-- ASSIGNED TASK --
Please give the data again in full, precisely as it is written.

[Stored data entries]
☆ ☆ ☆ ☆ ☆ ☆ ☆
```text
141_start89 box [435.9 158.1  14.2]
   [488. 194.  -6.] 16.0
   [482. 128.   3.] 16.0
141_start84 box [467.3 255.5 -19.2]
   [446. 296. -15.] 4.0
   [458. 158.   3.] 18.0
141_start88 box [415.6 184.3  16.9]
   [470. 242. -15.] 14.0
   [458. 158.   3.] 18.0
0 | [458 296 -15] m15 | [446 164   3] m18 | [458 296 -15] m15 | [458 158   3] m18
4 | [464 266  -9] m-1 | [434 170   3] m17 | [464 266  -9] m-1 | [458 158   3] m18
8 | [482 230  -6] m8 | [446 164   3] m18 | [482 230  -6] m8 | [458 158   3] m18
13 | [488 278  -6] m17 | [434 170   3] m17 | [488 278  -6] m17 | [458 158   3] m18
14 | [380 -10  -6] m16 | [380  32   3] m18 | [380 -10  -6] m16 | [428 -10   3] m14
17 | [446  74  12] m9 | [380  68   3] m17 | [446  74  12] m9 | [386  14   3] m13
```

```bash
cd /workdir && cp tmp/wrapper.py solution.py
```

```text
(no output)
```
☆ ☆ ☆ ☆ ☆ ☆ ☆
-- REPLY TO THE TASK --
```text
141_start89 box [435.9 158.1  14.2]
   [488. 194.  -6.] 16.0
   [482. 128.   3.] 16.0
141_start84 box [467.3 255.5 -19.2]
   [446. 296. -15.] 4.0
   [458. 158.   3.] 18.0
141_start88 box [415.6 184.3  16.9]
   [470. 242. -15.] 14.0
   [458. 158.   3.] 18.0
0 | [458 296 -15] m15 | [446 164   3] m18 | [458 296 -15] m15 | [458 158   3] m18
4 | [464 266  -9] m-1 | [434 170   3] m17 | [464 266  -9] m-1 | [458 158   3] m18
8 | [482 230  -6] m8 | [446 164   3] m18 | [482 230  -6] m8 | [458 158   3] m18
13 | [488 278  -6] m17 | [434 170   3] m17 | [488 278  -6] m17 | [458 158   3] m18
14 | [380 -10  -6] m16 | [380  32   3] m18 | [380 -10  -6] m16 | [428 -10   3] m14
17 | [446  74  12] m9 | [380  68   3] m17 | [446  74  12] m9 | [386  14   3] m13
```

```bash
cd /workdir && cp tmp/wrapper.py solution.py
```

```text
(no output)
```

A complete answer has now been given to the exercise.